School of life teaches something is different
I've decided God gave me three sons in order to keep me grounded. It's not like I'm an especially pie-in-the-sky kind of gal, but there's something about wiping down the toilet seat at least once a day (because it's already wet) that just sort of...
I've decided God gave me three sons in order to keep me grounded.
It's not like I'm an especially pie-in-the-sky kind of gal, but there's something about wiping down the toilet seat at least once a day (because it's already wet) that just sort of puts you in your place.
They think differently. They act differently. They approach things differently - from girls.
If you told me this 20 years ago, I would have laughed. I wrote a college paper on the whole nature versus nurture issue. My stance was that we are all born with a tabula rosa - or a blank slate - and our experiences and environment work to mold who we are. Differences between the sexes? At age 20, I wasn't buying it.
Boy (or girl), did I have a lot to learn.
After college, I enrolled in the school of real-life, which included graduate classes in family living. In other words, I had children. That's when I really learned about the differences between the males and females of our species.
When my daughter watches a movie, she watches the movie. She may have to dab her eyes with a Kleenex if it is a sad movie, but watching is the main activity.
When my boys watch a movie, they wrestle. They kick each other. They wriggle around on the couch and lean their head way over to watch the movie upside down. They stand up on the coffee table. They crawl under it. They switch the channel - repeatedly - during commercials and sometimes during the show. They throw things at each other. Watching is not the main activity.
On the other hand, when my sons watch a football game on TV, they watch the football game. They may have to dab their eyes with a Kleenex if it is a sad game, but watching is the main activity.
My daughter does not watch a whole lot of football on TV - not if she can help it. She would rather go shopping. When she does catch a ride to the mall, she visits multiple stores and compares products. If she is especially serious about purchasing a particular item, she may pick it up to get a closer look.
When I take my boys shopping - look out! Clean up on aisle five. Shopping with my boys is a tactile experience. They touch things just because they can (or feel a compulsion to do so). They do not like "looking" but prefer to go directly to the item that they want. If it weighs less than 10 pounds, they may toss it back and forth with each other until someone mis-throws and it lands on the floor. This thwarts them not. They continue their game of catch through the checkout and into the parking lot.
When my daughter packs for a weekend getaway, she considers climate and activity choices. She packs with different options in mind, coordinating colors and fabrics. She includes extra garments, because she realizes she may want to make a wardrobe switch, depending on her mood. She packs at least one pair of underwear for each day of the trip and way, way too many shoes.

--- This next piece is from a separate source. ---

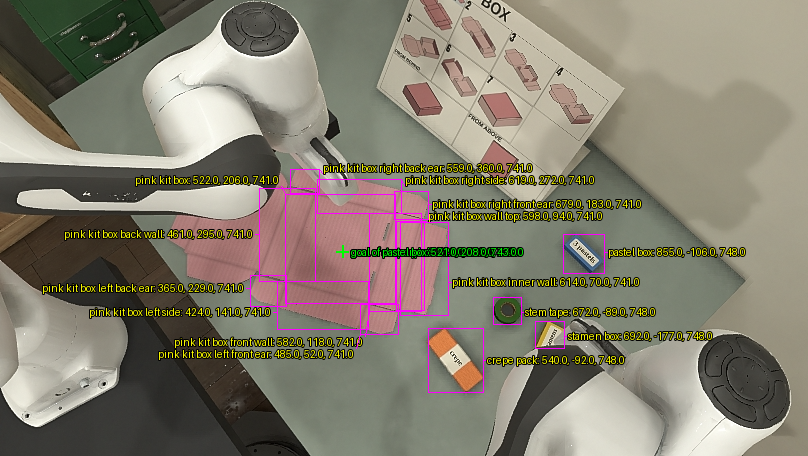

When my boys pack for a weekend getaway, they figure the clothes they are currently wearing will be enough. After much prodding, they throw in an extra pair of jeans and T-shirt. At the last minute, they remember underwear, and grab only one pair. They forget socks and a toothbrush, but remember their video games. Half the time they will leave for the trip with their suitcase lying right where they left it - on their bed.
When my daughter listens to music, she hears the words and defines their meaning. A good song is poetic in its message and melody. When she is glad to see a friend, she gives them a hug.
When my boys listen to music, it is all about the beat. A booming bass and electric guitar solo work together to enhance the song. When they meet up with a buddy and are happy to see him, they give a high-five; really good friends are tackled, football-style.
During my college years, I was enlightened. I used to think that chromosomes were beside the point; four children later, I know better. Oh, there's lots of gray area between the sexes. No one is 100 percent male or female. But at my house, I have to call it like I see it.
Some people might have a problem with this. I don't think we should view it that way. When it comes to male and female, different does not indicate inequality.
I started by saying that having three boys keeps me grounded. It does, but no less so than having one girl keeps me grounded. One sex is not easier, better or superior than the other. That would be way too simple. The truth is that boys are not girls, and vice versa.
And that's a lot more complicated than it sounds.